Word has got round faster than a spliff in a
student bedroom; fields of government-licenced
cannabis plants stretch for miles just waiting
for someone to come and lift them.

Rumour has it that these plants are being reared
for medical tests, and the lack of fencing is an
invitation to thieves.

Steve, 27, from Upminster, walked out of the
fields yesterday lunchtime with a handful of
cannabis flowers.

The tattoo on his forearm signalled his intent:
"Let's get stoned."

"I've come by here before and seen lots of
people just jumping in," Steve offered in his
defence.

"The government should have it fenced off if
they don't want people picking it."

Tyre tracks show that others had been even
less circumspect and simply driven their vans
on to the farmland to pick the crop.

Two Essex police officers rolled past in a
panda car, stopping to talk to Steve and his
friends as they stood at the roadside.

They shrugged and smiled when an officer
suggested to them the fields might be someone
else's property and strolled back in when the
patrol car left.

The Conservative MP for Upminster, Angela
Watkinson, a member of the Commons home affairs
select committee, expressed concern about the
cultivation of the plants close to a main road.

"When licenses for the cultivation of this type
of plant are granted then it should be on
condition that the premises being used are
secure and that access by the public, and in
particular, to those wishing to sell this type
of drug to others, is not possible," she told
the local paper.

"One of the first areas that my committee will
be considering when the House of Commons
resumes is the likely effect of decriminalising
cannabis.

"This seems a classic example of what can
happen."

However, in this case, the joke could be on
Steve and his fellow enthusiasts.

According to the Home Office, the plant being
grown is not marijuana but its less glamorous
cousin - industrial hemp.
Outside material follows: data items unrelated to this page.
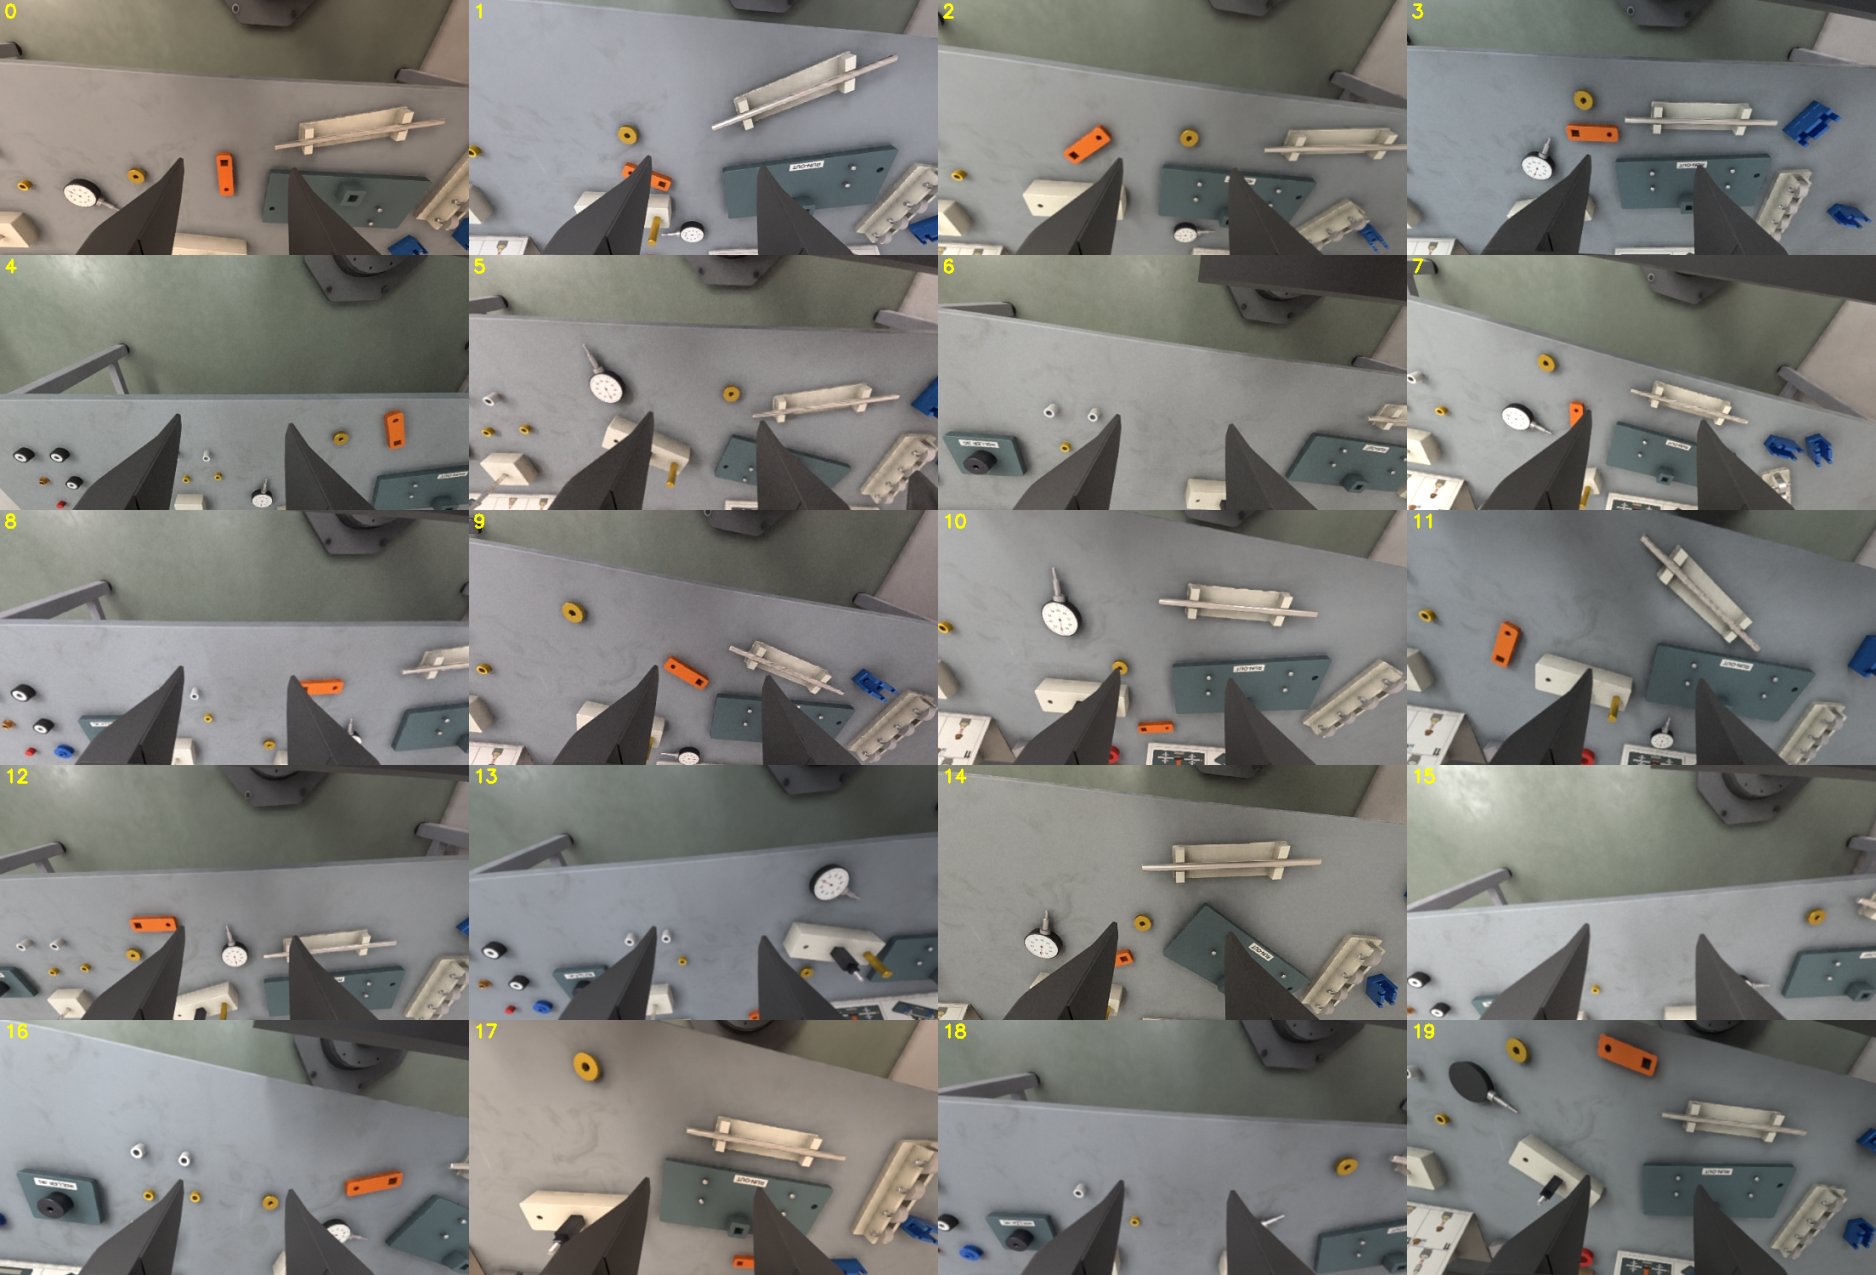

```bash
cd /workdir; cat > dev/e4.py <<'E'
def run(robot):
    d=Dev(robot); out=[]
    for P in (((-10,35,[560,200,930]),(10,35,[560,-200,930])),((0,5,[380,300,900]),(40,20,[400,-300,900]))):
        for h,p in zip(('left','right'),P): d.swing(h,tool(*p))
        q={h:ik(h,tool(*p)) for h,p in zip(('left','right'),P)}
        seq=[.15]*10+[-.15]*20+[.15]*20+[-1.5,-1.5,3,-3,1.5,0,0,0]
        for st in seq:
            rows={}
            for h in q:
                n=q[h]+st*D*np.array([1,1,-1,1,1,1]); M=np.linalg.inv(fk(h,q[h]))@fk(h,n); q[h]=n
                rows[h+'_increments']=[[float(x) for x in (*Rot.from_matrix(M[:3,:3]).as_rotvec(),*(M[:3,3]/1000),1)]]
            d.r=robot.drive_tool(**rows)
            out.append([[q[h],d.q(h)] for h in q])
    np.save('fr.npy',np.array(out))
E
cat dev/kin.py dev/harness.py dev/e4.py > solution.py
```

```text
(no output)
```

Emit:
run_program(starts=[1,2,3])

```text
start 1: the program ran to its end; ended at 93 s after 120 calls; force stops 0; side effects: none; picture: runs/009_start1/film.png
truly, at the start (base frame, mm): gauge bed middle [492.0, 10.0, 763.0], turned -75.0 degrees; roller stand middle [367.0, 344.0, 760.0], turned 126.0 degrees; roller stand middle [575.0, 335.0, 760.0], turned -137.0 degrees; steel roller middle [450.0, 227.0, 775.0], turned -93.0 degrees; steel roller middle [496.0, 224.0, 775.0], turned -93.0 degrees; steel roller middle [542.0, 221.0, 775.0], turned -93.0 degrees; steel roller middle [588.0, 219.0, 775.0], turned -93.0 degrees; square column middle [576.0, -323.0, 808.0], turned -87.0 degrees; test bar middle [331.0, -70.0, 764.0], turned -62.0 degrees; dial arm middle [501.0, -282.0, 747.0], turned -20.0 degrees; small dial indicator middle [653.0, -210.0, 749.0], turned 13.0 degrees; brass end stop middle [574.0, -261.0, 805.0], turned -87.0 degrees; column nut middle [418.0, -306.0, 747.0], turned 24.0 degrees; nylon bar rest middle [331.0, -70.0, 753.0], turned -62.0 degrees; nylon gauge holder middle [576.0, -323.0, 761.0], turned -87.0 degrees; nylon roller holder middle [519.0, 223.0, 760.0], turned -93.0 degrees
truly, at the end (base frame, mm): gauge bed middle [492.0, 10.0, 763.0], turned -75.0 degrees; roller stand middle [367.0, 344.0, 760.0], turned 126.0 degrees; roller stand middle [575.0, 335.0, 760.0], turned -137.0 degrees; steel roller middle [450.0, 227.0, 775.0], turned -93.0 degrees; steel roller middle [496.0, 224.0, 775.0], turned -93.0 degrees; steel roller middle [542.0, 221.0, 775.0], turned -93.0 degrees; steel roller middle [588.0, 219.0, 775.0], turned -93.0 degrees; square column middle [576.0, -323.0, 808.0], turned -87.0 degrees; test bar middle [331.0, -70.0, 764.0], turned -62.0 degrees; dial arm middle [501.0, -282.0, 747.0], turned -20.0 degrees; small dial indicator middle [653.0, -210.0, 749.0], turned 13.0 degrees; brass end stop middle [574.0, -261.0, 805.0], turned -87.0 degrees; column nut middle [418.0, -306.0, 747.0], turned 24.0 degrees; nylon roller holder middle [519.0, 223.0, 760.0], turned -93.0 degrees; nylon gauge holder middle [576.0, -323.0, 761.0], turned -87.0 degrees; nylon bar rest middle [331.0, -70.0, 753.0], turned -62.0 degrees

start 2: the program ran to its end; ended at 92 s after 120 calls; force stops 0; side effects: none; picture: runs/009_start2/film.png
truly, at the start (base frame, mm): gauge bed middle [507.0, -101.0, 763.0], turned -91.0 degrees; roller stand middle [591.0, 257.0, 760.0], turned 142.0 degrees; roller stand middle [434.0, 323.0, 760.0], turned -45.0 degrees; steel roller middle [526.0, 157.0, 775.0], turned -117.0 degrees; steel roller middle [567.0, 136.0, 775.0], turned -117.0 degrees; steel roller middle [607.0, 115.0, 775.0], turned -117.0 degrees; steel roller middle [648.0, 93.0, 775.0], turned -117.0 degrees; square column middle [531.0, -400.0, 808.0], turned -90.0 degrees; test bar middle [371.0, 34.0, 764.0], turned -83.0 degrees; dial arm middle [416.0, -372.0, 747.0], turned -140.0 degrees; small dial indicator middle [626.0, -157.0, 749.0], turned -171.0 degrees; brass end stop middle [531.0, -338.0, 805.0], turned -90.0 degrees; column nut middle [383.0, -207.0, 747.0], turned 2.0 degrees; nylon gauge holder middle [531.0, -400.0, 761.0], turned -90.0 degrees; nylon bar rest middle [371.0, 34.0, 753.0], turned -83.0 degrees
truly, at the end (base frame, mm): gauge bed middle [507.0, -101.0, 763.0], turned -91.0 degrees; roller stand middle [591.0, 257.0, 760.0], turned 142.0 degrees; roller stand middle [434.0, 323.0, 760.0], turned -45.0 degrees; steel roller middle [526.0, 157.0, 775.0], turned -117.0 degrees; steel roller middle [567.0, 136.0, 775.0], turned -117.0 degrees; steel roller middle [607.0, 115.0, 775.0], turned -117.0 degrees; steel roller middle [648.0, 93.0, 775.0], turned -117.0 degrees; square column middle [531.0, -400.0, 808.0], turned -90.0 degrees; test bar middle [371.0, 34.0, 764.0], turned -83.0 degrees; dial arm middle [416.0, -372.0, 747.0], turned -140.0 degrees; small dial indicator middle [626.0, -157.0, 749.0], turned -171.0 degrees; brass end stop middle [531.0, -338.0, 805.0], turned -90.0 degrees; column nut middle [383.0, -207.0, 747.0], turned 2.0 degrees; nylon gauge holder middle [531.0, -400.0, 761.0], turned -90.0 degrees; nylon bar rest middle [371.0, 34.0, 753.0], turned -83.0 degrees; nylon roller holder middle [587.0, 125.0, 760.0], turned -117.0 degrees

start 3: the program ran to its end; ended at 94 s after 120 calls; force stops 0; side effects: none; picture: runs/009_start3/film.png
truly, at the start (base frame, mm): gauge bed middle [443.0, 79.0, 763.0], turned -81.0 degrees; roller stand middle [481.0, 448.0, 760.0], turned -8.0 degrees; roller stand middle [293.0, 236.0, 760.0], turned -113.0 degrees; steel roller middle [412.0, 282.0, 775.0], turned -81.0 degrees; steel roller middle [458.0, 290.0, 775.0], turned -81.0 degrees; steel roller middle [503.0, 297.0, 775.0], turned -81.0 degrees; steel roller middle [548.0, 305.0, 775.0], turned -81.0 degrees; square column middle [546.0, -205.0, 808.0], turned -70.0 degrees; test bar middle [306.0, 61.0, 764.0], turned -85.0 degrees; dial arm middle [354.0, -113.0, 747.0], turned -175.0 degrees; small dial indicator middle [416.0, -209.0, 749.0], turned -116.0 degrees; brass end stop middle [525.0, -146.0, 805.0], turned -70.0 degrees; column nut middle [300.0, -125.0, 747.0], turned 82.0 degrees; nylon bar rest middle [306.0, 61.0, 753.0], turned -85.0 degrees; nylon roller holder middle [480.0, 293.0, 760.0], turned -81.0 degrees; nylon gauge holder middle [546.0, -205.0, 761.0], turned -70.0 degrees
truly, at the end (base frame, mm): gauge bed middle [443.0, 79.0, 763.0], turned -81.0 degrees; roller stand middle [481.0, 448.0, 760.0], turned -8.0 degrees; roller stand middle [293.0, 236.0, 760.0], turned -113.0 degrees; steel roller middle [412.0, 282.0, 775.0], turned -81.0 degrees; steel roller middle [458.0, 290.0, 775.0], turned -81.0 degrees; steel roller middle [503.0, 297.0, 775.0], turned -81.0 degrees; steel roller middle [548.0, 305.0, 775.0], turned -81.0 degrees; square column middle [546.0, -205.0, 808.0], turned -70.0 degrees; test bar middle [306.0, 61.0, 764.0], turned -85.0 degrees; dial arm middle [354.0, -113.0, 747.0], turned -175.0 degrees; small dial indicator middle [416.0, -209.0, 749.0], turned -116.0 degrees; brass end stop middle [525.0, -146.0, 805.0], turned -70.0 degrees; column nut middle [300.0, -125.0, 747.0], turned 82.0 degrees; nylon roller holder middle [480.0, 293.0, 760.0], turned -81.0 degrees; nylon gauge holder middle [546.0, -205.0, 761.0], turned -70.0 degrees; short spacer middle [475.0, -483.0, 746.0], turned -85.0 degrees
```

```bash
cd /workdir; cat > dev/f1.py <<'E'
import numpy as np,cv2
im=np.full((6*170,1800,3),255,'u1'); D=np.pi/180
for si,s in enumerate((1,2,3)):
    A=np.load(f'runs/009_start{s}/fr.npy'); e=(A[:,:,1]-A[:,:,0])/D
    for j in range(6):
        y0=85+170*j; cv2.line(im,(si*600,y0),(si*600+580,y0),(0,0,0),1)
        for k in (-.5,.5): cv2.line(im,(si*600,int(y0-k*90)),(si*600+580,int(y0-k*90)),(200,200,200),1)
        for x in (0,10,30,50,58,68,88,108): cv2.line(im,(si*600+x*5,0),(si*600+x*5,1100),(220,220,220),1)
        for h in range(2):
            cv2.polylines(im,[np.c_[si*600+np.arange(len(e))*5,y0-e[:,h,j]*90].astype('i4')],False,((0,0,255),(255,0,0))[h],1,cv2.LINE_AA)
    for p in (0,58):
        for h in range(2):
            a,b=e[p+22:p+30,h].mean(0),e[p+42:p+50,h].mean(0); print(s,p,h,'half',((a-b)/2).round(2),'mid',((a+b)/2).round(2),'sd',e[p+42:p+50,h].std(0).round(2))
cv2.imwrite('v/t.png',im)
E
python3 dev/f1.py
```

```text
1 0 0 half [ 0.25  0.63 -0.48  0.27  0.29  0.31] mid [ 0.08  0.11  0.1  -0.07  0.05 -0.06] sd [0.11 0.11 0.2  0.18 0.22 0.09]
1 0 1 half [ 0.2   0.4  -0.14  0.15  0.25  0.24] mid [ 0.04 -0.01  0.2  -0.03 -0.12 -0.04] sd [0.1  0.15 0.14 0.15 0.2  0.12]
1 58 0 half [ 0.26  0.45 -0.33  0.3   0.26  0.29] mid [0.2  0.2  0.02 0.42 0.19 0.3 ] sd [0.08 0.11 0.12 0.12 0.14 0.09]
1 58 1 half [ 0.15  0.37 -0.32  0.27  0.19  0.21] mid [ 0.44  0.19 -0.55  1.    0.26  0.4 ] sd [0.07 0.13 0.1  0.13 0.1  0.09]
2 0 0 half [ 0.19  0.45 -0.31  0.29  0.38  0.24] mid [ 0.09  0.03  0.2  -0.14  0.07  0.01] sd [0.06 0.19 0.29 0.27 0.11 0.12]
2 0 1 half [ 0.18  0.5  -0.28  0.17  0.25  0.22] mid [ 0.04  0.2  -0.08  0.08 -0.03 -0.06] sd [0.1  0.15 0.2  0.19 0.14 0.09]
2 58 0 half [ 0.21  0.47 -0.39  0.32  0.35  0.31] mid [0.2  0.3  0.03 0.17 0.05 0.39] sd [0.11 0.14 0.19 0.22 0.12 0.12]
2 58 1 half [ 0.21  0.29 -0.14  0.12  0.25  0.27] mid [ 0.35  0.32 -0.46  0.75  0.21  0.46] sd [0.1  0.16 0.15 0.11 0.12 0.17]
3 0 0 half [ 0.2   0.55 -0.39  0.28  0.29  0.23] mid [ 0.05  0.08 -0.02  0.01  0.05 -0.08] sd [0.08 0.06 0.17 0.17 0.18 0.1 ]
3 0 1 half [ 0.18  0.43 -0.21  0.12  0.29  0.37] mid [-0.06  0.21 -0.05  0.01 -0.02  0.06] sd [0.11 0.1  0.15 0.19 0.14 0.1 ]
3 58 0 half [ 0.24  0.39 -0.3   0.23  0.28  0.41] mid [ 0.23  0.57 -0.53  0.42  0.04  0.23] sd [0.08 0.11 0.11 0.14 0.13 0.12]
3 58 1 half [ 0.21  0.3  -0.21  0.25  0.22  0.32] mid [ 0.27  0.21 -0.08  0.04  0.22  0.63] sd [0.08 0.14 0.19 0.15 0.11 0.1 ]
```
Some countries ban
the cultivation of hemp for fear that it will
be used to camouflage an illicit crop of
marijuana, but the plant itself is not
intoxicating.

The hemp variety of cannabis sativa contains
no more than 0.3% of the psycho-active
ingredient THC. At least 3% is required for
the drug to have its effect.

But since the Misuse of Drugs Act 1971 it has
been illegal to grow hemp in Britain without
a Home Office licence.

The granting of this licence is thought to have
given rise to the rumour that the fields are
for a government-sponsored medical trial.

"This is being grown for industrial hemp
production," a Home Office spokesman said. "If
someone were trying to get high they'd be
foolish to use these plants."

GW Pharmaceuticals, the only company licenced
to grow cannabis for medical purposes,
cultivates its crop in greenhouses described
as "a cross between a spaceship and an
operating theatre".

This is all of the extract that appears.